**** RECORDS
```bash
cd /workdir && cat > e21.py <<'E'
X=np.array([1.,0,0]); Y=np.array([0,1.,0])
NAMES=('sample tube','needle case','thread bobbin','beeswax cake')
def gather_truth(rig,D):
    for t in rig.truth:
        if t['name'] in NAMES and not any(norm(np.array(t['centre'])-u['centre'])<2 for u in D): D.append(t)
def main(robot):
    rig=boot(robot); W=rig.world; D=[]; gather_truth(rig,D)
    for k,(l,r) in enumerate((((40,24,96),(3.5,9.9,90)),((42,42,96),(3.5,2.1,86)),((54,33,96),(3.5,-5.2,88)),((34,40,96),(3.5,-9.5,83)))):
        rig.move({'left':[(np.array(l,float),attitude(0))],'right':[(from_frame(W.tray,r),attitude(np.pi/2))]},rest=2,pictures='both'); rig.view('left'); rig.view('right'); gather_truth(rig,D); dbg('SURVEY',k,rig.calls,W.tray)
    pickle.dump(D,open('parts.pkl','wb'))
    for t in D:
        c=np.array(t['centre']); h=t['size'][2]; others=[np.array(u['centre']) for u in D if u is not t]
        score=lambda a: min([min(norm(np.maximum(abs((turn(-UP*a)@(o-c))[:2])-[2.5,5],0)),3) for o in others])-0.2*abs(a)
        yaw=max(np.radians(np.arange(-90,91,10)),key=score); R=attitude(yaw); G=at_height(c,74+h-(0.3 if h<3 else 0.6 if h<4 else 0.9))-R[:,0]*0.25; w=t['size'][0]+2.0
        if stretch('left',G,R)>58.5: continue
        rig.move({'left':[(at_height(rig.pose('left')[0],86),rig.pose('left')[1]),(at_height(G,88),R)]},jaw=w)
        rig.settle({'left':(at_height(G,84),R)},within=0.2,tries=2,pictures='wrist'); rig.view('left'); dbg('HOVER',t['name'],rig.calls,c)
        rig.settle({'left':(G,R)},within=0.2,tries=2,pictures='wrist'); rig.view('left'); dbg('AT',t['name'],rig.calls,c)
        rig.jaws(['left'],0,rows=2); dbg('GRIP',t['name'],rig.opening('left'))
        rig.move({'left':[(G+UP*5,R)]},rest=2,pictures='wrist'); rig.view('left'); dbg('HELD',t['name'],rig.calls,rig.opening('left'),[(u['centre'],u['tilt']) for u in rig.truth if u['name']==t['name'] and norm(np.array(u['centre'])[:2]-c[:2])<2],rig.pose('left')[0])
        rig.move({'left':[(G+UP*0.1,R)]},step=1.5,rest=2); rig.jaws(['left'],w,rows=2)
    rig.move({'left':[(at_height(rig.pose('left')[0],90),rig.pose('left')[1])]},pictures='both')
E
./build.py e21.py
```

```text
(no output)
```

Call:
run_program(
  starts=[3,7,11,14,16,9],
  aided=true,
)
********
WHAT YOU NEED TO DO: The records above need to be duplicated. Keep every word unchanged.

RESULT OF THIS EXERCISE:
```bash
cd /workdir && cat > e21.py <<'E'
X=np.array([1.,0,0]); Y=np.array([0,1.,0])
NAMES=('sample tube','needle case','thread bobbin','beeswax cake')
def gather_truth(rig,D):
    for t in rig.truth:
        if t['name'] in NAMES and not any(norm(np.array(t['centre'])-u['centre'])<2 for u in D): D.append(t)
def main(robot):
    rig=boot(robot); W=rig.world; D=[]; gather_truth(rig,D)
    for k,(l,r) in enumerate((((40,24,96),(3.5,9.9,90)),((42,42,96),(3.5,2.1,86)),((54,33,96),(3.5,-5.2,88)),((34,40,96),(3.5,-9.5,83)))):
        rig.move({'left':[(np.array(l,float),attitude(0))],'right':[(from_frame(W.tray,r),attitude(np.pi/2))]},rest=2,pictures='both'); rig.view('left'); rig.view('right'); gather_truth(rig,D); dbg('SURVEY',k,rig.calls,W.tray)
    pickle.dump(D,open('parts.pkl','wb'))
    for t in D:
        c=np.array(t['centre']); h=t['size'][2]; others=[np.array(u['centre']) for u in D if u is not t]
        score=lambda a: min([min(norm(np.maximum(abs((turn(-UP*a)@(o-c))[:2])-[2.5,5],0)),3) for o in others])-0.2*abs(a)
        yaw=max(np.radians(np.arange(-90,91,10)),key=score); R=attitude(yaw); G=at_height(c,74+h-(0.3 if h<3 else 0.6 if h<4 else 0.9))-R[:,0]*0.25; w=t['size'][0]+2.0
        if stretch('left',G,R)>58.5: continue
        rig.move({'left':[(at_height(rig.pose('left')[0],86),rig.pose('left')[1]),(at_height(G,88),R)]},jaw=w)
        rig.settle({'left':(at_height(G,84),R)},within=0.2,tries=2,pictures='wrist'); rig.view('left'); dbg('HOVER',t['name'],rig.calls,c)
        rig.settle({'left':(G,R)},within=0.2,tries=2,pictures='wrist'); rig.view('left'); dbg('AT',t['name'],rig.calls,c)
        rig.jaws(['left'],0,rows=2); dbg('GRIP',t['name'],rig.opening('left'))
        rig.move({'left':[(G+UP*5,R)]},rest=2,pictures='wrist'); rig.view('left'); dbg('HELD',t['name'],rig.calls,rig.opening('left'),[(u['centre'],u['tilt']) for u in rig.truth if u['name']==t['name'] and norm(np.array(u['centre'])[:2]-c[:2])<2],rig.pose('left')[0])
        rig.move({'left':[(G+UP*0.1,R)]},step=1.5,rest=2); rig.jaws(['left'],w,rows=2)
    rig.move({'left':[(at_height(rig.pose('left')[0],90),rig.pose('left')[1])]},pictures='both')
E
./build.py e21.py
```

```text
(no output)
```

Call:
run_program(
  starts=[3,7,11,14,16,9],
  aided=true,
)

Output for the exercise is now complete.